Spatula fisted at his hip, Lindy turned. “About time contempt cost him, ’cause the sumbitch has plenty of it. That coffee’s on me, Brooks.” Lindy lifted his chin toward the door. “And his, too.”

Kim spotted Russ when he came in, turned the second mug over. “You sit right on down here, sweetie.” She rose to her toes to kiss his cheek. “And no charge for the coffee or anything else you want. You be sure to tell your folks that anybody worth spit in this town is sorry as hell about what happened, and behind them a hundred percent.”

“I will. Thanks, Kim. It means a lot.”

“You look tired out. How about a big wedge of that French apple pie you like to perk you up?”

“Couldn’t right now. Maybe next time.”

“I’ll leave you to talk, then, but you need anything, you just holler.”

Brooks pretended to sulk. “She didn’t offer me any damn pie.”

Russ managed a wan smile. “She’s got to feel sorry for you first. Did you know about the passports?”

“I knew we were going to request it, but I didn’t figure Reingold would rule on our side. He surprised me, and maybe that’s on me.”

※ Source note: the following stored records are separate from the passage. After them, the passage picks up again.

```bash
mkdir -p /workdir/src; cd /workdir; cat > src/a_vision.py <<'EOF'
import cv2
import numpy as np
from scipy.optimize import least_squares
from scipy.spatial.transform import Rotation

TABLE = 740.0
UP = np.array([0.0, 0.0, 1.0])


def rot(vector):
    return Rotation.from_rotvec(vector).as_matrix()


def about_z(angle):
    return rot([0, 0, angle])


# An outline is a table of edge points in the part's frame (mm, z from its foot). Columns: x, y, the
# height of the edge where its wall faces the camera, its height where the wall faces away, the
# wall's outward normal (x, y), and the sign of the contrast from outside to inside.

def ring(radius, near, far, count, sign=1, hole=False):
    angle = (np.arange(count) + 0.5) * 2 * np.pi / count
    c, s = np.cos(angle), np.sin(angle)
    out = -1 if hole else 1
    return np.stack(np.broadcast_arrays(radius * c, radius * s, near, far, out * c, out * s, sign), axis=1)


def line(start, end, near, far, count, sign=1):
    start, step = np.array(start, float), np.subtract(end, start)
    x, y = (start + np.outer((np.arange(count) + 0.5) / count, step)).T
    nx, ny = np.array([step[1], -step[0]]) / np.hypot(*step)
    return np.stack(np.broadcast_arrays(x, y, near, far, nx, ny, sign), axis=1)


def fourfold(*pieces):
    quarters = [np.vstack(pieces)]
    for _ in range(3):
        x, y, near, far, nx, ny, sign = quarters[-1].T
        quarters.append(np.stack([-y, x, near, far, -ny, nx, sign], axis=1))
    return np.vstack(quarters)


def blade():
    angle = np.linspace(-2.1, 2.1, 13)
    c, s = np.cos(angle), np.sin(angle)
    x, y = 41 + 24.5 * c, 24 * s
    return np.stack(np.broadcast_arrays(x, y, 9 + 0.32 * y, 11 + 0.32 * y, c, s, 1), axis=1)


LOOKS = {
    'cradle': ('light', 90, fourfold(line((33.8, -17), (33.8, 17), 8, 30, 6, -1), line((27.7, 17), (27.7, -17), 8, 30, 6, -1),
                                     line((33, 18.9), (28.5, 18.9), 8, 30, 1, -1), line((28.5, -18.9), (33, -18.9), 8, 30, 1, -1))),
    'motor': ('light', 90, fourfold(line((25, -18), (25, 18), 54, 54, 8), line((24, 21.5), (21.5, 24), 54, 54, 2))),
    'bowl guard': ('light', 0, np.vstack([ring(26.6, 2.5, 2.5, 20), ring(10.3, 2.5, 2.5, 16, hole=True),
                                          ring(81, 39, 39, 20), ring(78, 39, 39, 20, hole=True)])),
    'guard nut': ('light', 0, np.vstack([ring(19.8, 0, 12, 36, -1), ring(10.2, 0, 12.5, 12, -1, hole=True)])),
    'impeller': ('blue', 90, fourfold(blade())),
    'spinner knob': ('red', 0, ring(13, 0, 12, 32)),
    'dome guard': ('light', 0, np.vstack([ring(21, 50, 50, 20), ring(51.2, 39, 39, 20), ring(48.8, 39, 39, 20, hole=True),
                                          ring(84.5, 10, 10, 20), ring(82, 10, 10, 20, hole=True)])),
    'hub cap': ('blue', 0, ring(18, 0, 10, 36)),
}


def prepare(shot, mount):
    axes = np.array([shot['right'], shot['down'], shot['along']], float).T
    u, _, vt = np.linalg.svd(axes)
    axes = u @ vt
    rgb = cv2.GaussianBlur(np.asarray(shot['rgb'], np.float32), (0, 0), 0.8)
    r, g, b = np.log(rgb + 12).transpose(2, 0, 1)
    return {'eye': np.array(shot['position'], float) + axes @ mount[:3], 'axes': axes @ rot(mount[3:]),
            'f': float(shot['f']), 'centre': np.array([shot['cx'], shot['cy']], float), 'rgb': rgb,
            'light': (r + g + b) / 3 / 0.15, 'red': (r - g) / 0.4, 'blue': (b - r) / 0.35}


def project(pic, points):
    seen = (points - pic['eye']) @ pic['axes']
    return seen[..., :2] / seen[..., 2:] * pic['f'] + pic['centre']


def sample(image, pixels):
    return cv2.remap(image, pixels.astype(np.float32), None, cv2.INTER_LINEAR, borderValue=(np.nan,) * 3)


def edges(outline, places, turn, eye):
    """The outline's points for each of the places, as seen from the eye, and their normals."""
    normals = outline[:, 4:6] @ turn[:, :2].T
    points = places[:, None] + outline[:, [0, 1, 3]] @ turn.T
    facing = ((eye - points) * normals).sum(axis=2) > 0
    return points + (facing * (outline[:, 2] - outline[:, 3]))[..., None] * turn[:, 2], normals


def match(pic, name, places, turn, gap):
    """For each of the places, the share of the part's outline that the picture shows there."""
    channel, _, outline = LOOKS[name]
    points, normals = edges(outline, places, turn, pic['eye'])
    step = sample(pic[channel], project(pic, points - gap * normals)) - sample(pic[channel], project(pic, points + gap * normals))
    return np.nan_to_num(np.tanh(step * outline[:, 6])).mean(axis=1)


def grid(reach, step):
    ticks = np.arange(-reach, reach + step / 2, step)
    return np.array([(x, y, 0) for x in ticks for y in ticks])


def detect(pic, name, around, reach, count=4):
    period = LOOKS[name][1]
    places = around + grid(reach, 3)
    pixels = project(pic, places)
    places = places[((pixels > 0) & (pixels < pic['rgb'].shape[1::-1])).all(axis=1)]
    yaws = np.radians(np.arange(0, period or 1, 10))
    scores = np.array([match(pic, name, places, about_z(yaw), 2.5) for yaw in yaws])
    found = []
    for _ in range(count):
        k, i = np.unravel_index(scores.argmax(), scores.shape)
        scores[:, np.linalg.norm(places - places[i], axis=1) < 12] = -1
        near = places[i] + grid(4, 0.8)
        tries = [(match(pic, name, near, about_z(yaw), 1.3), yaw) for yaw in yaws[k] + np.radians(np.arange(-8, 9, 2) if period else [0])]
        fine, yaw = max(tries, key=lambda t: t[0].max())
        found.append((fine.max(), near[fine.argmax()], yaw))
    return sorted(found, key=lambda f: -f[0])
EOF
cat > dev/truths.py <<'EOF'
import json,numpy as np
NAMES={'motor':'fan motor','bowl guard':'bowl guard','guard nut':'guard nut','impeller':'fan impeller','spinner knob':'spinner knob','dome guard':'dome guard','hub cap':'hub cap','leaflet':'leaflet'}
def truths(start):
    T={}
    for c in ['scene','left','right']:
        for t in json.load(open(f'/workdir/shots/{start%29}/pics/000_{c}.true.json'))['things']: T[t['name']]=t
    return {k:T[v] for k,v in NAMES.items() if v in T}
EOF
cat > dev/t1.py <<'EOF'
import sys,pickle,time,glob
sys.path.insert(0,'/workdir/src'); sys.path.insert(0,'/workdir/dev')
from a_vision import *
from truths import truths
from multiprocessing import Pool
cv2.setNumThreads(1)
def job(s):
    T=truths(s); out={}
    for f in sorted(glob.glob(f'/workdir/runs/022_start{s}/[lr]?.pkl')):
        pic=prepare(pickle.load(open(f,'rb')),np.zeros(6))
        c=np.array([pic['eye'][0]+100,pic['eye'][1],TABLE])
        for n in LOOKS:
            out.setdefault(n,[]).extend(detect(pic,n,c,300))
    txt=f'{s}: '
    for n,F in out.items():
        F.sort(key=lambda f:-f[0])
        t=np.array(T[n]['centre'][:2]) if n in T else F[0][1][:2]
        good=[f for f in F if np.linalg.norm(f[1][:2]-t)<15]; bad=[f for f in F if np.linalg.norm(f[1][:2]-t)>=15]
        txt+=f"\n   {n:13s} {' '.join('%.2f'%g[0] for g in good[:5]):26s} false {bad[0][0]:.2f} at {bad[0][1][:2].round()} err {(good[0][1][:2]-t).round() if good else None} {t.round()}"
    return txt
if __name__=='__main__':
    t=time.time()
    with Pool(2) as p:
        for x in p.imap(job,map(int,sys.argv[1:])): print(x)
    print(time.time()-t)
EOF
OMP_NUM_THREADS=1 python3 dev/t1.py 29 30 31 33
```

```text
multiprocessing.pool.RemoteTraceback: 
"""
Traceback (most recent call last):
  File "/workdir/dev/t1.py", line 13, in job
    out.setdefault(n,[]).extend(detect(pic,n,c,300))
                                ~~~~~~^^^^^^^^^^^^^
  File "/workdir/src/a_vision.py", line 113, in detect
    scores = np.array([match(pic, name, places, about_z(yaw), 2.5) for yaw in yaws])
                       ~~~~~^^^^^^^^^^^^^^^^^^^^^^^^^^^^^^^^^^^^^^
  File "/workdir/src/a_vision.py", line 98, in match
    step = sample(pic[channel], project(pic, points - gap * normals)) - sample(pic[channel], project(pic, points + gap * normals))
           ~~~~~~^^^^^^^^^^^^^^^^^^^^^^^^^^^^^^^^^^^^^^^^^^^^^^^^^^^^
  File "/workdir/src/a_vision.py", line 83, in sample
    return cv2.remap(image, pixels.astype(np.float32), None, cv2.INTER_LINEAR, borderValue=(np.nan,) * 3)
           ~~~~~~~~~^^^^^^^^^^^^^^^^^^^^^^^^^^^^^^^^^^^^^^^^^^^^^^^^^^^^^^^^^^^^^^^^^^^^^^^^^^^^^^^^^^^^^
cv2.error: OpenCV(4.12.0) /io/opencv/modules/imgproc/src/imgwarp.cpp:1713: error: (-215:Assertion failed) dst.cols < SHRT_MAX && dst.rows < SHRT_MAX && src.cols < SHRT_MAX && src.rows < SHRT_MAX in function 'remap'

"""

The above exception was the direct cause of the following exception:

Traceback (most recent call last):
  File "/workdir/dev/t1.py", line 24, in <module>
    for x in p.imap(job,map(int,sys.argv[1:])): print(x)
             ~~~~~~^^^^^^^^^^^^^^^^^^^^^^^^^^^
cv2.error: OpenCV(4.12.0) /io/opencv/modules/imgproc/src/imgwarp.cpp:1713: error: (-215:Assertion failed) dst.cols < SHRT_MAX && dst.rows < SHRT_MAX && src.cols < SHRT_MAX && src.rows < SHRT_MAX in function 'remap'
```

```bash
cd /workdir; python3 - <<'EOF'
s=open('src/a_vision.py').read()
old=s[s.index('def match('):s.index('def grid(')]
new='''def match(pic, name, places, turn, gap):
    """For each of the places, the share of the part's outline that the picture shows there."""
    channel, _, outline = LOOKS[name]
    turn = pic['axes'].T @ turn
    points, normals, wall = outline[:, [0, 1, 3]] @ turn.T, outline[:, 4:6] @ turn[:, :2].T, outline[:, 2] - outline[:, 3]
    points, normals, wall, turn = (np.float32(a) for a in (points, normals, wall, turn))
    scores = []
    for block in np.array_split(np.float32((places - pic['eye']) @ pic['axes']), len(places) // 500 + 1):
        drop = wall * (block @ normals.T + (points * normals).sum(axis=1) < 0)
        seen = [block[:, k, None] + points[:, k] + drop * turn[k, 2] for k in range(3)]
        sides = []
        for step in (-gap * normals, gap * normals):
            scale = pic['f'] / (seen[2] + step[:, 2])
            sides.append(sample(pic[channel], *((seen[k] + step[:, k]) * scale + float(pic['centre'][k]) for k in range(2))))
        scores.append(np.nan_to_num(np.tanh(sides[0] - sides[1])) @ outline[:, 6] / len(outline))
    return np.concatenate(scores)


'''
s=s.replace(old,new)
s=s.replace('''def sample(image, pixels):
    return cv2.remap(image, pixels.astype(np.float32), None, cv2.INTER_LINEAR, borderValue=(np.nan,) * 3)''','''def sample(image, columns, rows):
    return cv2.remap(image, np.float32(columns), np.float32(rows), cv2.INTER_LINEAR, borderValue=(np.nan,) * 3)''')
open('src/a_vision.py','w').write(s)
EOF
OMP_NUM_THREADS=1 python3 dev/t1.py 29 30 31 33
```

“He’s let the Blake kid slide on plenty before today.”

“Yeah, he has, and I think he’s feeling the weight of that. He may be Blake’s golf buddy, but he can’t—and I think won’t—brush off this kind of thing. I believe His Honor was well and truly pissed this morning. And I believe Blake isn’t going to let Harry talk his boy into a plea on this. He wants the trial because he absolutely believes he and his are too fucking important to bend to the law. That boy’s going down, Russ, and he may go down harder than I expected. I’m not sorry about it.”

“Can’t say as I am, either.”

Brooks shifted forward. “I wanted to talk to you for a few minutes because I’m dead sure Blake’s going to do whatever he can to buy you off or pressure you into dropping the assault charges. He gets that gone, he’s going to figure it’s mostly about money. Pay the two dollars, so to speak, try to manipulate community service and some rehab, a suspended sentence for the boy.”

Russ’s bruised mouth set like stone. “It’s not going to happen, Brooks. Did you see my daddy this morning? He looks ten years older. I don’t give a damn about taking the punch, and if it wasn’t for the rest, I’d let it go. But I’m not going to shrug this off so that little bastard slides through this.”